- Uma magistrada investigativa francesa emitiu mandados de comparência a duas nacionais franco-israelenses — Nili Kupfer-Naouri e Rachel Touitou — por “complicidade em genocídio” ao supostamente tentar bloquear a entrega de ajuda humanitária para Gaza, segundo a imprensa francesa.
- Os mandados, supostamente os primeiros do tipo a enquadrar o bloqueio de ajuda como “complicidade em genocídio”, foram emitidos em julho, e exigem que as investigadas compareçam, embora não haja ordem de prisão imediata.
- Kupfer-Naouri pertence ao Israel é para sempre, grupo que apoiou as ações, e Touitou integra o Tsav Nove, que se opôs às remessas de ajuda humanitária e já foi alvo de sanções americanas em 2024.
- As informações sobre as investigações surgem após a Casa Branca classificar o Tsav 9 como grupo violento e extremista por bloquear e atacar convôias de ajuda; as sanções, porém, foram posteriormente retiradas pelo governo anterior.
- A queixa inicial foi apresentada no ano passado pelo Palestinian Centre for Human Rights, Al-Haq e Al Mezan. Advogados que representam esses grupos destacam que os mandados representam o reconhecimento jurídico de que dificultar a assistência humana a Gaza pode configurar complicidade em genocídio.
A magistratura francesa abriu mandados de comparência para duas nacionais franco-israelenses, em uma investigação por possível complicidade em genocídio. Os mandados, emitidos em julho, envolvem a suposta tentativa de bloquear a entrega de ajuda humanitária a Gaza. As informações foram veiculadas por veículos franceses e pela AFP.
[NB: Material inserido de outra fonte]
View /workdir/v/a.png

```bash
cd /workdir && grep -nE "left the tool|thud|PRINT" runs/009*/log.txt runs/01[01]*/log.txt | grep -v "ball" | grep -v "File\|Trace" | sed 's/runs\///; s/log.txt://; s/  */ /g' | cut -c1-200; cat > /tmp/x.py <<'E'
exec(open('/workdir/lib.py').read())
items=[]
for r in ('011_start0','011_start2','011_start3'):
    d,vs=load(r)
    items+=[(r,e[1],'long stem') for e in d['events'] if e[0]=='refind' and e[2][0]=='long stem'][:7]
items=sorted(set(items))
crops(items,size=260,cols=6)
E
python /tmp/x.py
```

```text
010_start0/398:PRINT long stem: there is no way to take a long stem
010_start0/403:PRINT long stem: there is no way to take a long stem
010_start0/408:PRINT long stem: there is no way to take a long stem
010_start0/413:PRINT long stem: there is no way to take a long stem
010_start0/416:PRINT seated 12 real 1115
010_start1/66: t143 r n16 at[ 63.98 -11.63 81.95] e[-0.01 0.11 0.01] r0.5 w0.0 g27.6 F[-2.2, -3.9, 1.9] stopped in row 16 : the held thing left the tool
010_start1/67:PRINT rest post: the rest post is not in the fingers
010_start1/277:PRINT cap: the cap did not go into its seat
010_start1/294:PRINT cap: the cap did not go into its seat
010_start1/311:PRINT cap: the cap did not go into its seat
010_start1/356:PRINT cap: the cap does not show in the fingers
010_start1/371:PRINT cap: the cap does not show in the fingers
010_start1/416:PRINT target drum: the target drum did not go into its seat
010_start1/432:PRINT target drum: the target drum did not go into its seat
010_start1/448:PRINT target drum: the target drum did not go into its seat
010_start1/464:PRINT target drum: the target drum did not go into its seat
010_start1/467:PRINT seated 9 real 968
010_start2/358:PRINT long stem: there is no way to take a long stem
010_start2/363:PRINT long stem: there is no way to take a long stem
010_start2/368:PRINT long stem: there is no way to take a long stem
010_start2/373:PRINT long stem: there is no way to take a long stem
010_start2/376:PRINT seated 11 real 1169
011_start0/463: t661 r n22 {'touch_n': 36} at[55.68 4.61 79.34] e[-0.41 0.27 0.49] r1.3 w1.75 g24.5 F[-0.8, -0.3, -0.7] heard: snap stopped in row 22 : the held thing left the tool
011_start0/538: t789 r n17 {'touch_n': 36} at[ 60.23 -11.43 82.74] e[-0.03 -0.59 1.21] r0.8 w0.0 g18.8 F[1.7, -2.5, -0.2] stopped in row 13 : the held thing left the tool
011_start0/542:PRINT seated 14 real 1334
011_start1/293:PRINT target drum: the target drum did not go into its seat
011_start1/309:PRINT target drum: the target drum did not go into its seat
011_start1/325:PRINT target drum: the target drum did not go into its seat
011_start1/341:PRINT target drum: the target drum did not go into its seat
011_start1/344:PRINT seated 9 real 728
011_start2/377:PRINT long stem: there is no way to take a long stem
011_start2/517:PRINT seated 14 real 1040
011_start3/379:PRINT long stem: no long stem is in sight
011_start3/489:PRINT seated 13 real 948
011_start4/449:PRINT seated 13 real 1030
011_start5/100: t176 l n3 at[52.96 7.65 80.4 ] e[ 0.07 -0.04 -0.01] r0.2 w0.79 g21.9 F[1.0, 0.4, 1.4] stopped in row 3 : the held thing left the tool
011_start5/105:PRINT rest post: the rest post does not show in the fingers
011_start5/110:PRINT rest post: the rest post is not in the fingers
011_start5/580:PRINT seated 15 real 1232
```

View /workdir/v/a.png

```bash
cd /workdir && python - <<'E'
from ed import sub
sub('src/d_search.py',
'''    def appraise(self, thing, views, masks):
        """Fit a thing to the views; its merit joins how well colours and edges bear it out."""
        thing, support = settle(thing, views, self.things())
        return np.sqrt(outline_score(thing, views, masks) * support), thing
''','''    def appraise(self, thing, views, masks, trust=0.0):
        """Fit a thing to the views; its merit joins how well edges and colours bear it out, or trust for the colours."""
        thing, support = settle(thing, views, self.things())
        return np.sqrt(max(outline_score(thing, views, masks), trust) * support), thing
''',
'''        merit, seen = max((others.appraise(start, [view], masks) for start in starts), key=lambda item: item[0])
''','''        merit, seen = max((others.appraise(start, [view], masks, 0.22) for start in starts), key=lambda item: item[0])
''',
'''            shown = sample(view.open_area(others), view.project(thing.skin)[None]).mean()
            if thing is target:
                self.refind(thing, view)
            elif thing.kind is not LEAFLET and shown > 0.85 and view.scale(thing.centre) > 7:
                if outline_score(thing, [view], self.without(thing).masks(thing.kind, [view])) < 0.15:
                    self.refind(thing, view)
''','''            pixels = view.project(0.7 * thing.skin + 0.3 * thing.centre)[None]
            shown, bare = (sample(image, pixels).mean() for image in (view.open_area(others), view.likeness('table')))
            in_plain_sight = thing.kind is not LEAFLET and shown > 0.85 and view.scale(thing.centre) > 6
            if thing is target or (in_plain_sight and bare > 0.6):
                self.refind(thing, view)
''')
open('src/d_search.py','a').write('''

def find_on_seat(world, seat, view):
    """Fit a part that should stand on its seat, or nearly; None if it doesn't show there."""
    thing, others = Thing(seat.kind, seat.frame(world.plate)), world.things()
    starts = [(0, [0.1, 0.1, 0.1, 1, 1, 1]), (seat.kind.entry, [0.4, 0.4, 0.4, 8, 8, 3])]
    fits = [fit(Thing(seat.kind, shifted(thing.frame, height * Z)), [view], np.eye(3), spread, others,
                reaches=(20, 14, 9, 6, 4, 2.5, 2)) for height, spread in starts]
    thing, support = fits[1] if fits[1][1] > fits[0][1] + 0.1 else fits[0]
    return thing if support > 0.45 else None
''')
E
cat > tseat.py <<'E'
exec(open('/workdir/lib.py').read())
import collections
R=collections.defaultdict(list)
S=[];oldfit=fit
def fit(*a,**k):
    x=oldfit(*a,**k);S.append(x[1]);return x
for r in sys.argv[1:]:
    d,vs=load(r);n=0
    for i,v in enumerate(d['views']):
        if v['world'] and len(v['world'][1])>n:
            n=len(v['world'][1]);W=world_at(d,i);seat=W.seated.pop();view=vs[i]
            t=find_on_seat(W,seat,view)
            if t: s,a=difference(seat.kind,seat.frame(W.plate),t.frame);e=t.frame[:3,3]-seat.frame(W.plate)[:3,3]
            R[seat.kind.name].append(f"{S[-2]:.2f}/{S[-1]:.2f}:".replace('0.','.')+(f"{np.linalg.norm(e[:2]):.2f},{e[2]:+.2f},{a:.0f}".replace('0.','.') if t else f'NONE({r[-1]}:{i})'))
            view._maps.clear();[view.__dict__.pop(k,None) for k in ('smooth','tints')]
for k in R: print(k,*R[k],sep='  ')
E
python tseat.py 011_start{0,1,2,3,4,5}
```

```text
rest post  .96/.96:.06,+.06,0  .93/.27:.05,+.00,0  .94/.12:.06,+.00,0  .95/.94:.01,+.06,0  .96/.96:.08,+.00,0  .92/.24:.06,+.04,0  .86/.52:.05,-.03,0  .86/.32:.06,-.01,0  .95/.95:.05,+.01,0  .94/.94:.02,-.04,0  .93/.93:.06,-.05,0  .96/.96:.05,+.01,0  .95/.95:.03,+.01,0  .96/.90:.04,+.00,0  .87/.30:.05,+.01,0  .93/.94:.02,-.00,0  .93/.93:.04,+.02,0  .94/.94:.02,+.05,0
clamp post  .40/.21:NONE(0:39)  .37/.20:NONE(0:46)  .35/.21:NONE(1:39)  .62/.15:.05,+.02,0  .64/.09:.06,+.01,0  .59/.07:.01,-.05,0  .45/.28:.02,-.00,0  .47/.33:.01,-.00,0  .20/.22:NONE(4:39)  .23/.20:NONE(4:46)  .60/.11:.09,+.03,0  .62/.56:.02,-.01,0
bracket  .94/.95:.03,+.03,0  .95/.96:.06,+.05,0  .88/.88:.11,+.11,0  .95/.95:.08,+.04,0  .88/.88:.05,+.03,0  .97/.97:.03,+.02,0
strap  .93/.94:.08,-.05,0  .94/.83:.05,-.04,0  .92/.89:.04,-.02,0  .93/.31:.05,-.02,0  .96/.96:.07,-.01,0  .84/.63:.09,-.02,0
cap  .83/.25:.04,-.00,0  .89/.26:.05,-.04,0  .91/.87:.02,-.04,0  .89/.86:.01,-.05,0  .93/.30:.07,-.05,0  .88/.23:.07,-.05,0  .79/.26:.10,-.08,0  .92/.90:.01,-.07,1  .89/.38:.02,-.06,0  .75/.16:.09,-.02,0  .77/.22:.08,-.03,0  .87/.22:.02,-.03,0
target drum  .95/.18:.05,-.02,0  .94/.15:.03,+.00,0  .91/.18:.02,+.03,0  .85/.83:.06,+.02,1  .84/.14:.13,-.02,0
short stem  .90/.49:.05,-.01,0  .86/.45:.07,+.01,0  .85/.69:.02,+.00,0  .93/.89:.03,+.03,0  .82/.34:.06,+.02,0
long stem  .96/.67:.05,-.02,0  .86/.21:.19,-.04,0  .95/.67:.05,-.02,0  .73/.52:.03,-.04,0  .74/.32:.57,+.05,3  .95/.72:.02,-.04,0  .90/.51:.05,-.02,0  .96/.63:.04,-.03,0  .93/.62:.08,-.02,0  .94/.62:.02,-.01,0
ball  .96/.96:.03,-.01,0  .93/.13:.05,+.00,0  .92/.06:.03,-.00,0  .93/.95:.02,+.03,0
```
Os mandados exigem que Nili Kupfer-Naouri e Rachel Touitou se apresentem perante um magistrado. A medida não prevê prisão automática, mas permite detenção após depoimento. A investigação é conduzida pela central de crimes contra a humanidade e hate crimes da França, sem necessidade de aprovação do Ministério Público antiterrorista.
Kupfer-Naouri pertence ao Israel é Forever, grupo ligado a ações de apoio a Israel, conforme apuração. Touitou atua com o coletivo Tsav 9, identificado por opositores de bloqueios a convoys de ajuda durante o conflito, segundo informações veiculadas pela imprensa.
Contexto legal e desdobramentos
Em 2024, autoridades dos Estados Unidos classificaram o Tsav 9 como grupo extremista violento e impuseram sanções por bloqueio e intimidação de convoys humanitários; as sanções foram posteriormente retiradas durante a gestão seguinte. A análise de Ga za apontou restrições de remessas de ajuda por parte de Israel durante o conflito, agravando a crise humanitária.
As acusações derivam de que bens de ajuda a Gaza teriam sido alvo de obstrução, o que, na visão dos denunciantes, configura participação direta em genocídio. Os autos indicam que a denúncia inicial foi apresentada pelo Palestinian Centre for Human Rights, junto a Al-Haq e Al Mezan, organizações de direitos humanos.
Os mandados também abrem possibilidade de investigações contra outros envolvidos, com fontes próximas à apuração citando potenciais mandados para mais cerca de 10 pessoas. A defesa das partes envolvidas assegura que as acusações são políticas, enquanto a imprensa observa o enquadramento jurídico de crimes contra a humanidade.